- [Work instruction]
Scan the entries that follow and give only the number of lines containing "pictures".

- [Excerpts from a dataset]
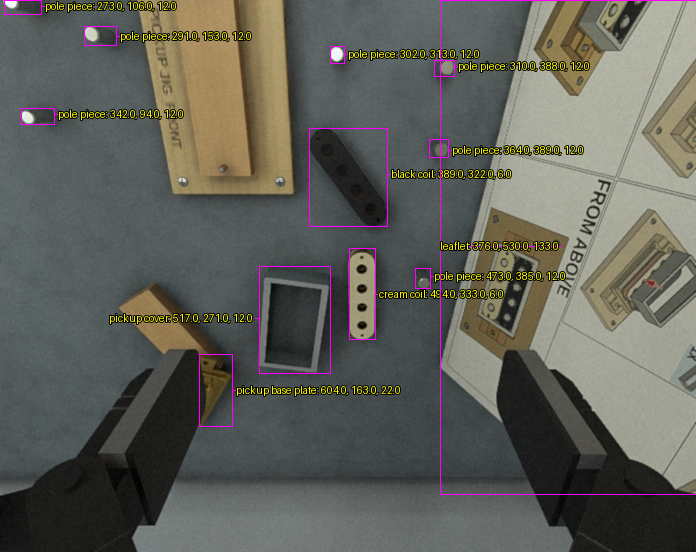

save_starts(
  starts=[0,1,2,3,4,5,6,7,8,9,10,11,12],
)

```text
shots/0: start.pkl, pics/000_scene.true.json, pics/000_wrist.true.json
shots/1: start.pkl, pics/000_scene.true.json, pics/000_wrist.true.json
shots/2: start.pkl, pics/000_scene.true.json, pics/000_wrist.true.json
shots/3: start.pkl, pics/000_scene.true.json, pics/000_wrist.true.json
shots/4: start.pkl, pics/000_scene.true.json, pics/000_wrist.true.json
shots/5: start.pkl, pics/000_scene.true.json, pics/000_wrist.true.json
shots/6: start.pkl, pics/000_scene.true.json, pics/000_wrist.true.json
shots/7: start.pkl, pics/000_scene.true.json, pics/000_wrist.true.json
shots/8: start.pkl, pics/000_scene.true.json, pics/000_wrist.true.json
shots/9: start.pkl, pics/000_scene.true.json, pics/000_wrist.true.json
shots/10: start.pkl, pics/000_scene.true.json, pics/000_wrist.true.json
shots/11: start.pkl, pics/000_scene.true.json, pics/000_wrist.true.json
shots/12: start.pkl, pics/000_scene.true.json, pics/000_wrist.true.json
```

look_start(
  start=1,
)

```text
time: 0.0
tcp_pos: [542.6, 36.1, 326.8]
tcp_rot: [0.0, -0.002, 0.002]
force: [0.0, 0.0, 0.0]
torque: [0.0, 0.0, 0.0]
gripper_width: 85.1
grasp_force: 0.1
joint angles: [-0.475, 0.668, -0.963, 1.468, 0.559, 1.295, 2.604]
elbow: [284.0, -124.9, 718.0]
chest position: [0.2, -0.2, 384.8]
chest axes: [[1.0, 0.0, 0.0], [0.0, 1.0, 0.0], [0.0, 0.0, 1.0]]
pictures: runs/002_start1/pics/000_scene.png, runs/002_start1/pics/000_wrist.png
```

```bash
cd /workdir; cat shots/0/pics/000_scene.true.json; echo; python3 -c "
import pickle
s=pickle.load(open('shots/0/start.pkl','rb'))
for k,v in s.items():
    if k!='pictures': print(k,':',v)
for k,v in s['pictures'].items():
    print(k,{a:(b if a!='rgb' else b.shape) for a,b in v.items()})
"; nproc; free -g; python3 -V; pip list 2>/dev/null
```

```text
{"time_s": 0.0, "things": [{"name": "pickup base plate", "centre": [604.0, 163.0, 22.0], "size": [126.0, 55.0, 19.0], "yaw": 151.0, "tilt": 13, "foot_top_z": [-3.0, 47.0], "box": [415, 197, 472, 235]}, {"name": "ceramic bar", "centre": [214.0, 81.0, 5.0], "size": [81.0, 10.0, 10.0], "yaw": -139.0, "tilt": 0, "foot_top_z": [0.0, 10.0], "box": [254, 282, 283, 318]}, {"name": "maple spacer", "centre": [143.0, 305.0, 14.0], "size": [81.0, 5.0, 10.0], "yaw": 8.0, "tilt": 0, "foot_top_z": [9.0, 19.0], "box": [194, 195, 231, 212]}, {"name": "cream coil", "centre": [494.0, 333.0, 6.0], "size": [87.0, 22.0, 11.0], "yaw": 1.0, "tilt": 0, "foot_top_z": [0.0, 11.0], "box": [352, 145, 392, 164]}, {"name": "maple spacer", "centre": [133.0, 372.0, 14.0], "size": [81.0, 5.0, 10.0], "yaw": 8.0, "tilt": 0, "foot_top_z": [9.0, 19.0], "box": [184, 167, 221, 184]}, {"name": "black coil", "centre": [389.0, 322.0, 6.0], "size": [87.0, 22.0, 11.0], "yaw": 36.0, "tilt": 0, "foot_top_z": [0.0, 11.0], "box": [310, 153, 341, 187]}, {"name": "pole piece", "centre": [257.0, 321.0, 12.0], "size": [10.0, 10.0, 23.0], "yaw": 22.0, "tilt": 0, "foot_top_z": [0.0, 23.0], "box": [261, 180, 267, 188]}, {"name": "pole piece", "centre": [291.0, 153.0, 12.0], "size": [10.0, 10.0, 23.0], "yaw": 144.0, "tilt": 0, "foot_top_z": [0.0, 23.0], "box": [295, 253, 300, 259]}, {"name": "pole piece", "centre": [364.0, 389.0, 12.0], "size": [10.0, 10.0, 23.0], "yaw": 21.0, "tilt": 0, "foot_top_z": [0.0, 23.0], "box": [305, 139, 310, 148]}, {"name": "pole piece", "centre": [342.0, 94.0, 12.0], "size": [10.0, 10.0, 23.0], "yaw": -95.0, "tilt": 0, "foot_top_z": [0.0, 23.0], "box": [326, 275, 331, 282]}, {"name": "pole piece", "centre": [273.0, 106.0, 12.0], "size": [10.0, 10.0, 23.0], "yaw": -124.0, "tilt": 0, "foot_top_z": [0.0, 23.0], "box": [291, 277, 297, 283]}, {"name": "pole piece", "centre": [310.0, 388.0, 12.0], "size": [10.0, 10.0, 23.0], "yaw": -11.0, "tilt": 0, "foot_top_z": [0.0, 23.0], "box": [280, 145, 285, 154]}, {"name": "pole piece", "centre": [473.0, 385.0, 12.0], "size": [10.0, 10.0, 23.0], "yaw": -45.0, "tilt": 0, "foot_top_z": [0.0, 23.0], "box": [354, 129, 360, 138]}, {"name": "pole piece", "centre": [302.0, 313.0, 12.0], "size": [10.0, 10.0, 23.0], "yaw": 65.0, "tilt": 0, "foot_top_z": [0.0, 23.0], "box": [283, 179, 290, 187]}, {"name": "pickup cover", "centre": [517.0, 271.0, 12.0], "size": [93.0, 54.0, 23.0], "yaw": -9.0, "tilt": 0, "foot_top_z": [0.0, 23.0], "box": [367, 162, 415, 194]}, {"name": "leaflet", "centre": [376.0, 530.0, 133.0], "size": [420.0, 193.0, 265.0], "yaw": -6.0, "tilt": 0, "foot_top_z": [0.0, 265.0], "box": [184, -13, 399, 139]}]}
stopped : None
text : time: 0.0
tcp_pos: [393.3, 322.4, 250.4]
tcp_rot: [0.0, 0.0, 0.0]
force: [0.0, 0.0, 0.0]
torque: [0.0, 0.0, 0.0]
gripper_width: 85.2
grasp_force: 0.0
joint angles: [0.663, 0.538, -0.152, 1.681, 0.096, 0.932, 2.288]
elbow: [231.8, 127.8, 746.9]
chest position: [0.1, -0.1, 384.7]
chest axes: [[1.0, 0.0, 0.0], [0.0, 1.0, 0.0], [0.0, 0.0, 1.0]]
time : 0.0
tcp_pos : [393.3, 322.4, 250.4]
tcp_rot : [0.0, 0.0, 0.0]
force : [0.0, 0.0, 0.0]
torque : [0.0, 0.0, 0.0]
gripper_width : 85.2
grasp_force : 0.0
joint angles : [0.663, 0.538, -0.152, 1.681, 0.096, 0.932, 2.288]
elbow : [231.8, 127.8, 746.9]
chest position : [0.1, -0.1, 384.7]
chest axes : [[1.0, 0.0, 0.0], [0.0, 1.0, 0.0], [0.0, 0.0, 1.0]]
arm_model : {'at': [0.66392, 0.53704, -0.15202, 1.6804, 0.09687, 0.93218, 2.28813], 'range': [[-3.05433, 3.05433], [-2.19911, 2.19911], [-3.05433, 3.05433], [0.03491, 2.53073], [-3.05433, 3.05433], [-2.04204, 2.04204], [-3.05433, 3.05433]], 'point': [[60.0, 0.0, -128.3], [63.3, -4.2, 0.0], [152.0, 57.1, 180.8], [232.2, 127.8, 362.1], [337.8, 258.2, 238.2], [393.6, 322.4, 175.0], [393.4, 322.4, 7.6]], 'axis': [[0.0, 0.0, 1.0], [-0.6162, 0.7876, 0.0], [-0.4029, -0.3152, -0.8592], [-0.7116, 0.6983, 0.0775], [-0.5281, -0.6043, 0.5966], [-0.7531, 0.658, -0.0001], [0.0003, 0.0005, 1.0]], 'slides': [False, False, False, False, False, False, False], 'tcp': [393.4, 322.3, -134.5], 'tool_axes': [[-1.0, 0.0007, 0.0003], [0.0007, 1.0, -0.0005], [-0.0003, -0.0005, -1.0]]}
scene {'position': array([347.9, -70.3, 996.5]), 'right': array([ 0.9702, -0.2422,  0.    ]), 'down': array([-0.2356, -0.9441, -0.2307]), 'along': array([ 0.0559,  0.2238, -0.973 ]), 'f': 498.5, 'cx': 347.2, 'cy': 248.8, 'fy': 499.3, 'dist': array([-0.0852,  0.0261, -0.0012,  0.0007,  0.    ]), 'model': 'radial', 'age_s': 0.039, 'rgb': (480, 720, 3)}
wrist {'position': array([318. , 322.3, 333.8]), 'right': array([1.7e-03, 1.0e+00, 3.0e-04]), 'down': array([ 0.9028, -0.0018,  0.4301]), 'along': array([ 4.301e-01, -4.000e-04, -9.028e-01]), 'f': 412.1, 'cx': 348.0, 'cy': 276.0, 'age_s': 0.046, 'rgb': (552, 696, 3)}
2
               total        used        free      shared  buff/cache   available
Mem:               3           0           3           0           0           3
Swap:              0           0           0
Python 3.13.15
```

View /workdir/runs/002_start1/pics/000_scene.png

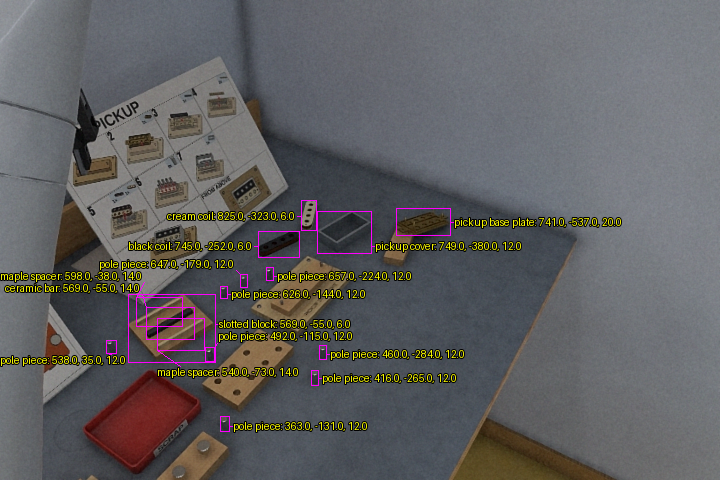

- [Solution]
3